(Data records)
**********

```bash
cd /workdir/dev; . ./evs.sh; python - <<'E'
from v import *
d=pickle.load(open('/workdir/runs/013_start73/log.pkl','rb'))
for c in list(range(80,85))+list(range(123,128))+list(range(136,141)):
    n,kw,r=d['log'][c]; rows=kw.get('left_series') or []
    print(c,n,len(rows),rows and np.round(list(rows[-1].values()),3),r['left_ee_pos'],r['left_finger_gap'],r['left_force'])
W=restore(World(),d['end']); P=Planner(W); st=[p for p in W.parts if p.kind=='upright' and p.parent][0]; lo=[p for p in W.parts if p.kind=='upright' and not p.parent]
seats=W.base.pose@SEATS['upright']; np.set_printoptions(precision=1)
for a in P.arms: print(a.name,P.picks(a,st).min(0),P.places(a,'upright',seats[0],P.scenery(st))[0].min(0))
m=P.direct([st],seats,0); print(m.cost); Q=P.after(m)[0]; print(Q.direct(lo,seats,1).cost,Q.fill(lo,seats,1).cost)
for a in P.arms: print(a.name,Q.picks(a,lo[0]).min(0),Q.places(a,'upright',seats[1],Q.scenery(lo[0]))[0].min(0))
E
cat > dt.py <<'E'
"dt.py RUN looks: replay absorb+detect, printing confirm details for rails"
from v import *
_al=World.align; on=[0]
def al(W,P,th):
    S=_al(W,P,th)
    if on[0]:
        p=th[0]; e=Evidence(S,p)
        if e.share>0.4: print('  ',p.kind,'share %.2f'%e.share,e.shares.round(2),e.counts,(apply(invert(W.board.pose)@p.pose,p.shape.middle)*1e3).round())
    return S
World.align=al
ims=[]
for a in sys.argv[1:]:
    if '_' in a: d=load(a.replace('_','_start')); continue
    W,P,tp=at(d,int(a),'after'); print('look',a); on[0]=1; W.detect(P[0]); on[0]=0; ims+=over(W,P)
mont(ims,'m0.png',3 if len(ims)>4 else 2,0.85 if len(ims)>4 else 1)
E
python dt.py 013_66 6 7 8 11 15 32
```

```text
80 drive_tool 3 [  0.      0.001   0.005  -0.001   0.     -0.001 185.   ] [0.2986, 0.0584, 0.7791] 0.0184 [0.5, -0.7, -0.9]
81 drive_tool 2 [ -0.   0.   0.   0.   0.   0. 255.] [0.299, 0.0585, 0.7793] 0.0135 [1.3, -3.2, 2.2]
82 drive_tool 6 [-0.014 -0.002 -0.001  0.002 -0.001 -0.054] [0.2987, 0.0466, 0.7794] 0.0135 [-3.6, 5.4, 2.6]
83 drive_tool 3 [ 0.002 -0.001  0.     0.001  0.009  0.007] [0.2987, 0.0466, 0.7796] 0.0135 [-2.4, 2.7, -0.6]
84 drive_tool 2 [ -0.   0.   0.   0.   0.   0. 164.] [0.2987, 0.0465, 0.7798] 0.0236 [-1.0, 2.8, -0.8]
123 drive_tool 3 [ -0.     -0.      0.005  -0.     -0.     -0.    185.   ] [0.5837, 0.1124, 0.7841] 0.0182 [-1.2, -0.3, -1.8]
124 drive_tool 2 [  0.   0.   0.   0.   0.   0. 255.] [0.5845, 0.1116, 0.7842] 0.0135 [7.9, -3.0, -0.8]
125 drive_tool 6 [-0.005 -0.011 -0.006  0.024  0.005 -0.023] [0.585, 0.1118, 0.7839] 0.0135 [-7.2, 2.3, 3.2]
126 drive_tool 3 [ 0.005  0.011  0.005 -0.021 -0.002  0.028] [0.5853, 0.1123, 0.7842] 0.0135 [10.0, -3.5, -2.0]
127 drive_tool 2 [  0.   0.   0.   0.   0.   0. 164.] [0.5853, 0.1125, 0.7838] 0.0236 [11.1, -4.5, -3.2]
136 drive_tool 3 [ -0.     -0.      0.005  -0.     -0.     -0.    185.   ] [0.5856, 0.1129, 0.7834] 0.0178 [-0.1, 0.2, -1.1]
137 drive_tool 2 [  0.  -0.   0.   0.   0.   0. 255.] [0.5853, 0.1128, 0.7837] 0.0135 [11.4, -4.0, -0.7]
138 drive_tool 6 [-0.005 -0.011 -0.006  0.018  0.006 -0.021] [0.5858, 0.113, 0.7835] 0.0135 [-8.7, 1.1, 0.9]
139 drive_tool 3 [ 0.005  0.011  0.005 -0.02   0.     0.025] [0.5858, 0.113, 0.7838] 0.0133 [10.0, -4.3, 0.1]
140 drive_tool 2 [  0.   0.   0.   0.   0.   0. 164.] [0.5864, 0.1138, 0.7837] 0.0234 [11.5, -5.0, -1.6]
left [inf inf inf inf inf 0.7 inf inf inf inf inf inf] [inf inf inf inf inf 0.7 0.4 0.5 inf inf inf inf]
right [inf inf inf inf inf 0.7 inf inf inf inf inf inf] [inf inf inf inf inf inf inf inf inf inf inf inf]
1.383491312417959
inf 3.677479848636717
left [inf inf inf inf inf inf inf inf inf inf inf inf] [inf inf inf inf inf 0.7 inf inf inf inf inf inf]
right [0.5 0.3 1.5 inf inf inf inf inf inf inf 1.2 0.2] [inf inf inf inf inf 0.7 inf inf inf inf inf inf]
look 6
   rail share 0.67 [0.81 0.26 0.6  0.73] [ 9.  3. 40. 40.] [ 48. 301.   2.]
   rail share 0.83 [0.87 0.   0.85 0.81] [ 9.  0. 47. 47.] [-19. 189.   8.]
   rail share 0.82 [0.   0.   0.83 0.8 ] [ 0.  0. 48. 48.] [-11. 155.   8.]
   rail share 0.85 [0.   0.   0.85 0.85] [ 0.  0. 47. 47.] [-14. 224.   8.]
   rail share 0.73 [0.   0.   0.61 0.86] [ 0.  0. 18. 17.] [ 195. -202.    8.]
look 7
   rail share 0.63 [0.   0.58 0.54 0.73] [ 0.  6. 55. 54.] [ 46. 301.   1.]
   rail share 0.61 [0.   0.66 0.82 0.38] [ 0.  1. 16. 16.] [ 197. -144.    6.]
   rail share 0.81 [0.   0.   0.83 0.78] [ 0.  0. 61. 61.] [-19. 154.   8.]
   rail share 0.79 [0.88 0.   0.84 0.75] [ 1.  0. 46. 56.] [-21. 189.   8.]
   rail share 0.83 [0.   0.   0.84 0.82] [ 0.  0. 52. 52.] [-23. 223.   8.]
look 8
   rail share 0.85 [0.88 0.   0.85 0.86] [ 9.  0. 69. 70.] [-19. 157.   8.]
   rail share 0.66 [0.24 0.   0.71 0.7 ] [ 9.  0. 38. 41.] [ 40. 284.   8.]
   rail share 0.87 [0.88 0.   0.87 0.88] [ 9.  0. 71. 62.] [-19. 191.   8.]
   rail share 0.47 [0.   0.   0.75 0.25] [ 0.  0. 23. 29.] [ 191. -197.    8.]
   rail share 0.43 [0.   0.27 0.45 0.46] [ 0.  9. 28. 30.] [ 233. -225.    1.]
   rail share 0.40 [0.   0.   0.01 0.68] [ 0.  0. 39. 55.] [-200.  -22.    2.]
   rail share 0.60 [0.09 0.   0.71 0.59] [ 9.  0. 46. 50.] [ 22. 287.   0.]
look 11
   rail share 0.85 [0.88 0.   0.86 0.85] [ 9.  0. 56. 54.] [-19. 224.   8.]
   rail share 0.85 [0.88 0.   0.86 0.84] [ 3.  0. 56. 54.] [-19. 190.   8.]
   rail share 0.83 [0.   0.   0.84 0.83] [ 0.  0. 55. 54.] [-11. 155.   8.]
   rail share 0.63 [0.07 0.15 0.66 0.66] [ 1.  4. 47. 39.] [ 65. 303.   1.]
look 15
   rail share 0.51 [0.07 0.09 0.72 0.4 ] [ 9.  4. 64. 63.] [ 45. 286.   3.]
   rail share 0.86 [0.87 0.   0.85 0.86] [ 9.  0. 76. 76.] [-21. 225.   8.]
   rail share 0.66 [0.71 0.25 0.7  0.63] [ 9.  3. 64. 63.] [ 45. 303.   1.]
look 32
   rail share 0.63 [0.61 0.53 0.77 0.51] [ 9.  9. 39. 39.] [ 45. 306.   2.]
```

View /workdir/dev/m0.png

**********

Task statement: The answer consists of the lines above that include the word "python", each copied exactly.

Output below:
cd /workdir/dev; . ./evs.sh; python - <<'E'
python dt.py 013_66 6 7 8 11 15 32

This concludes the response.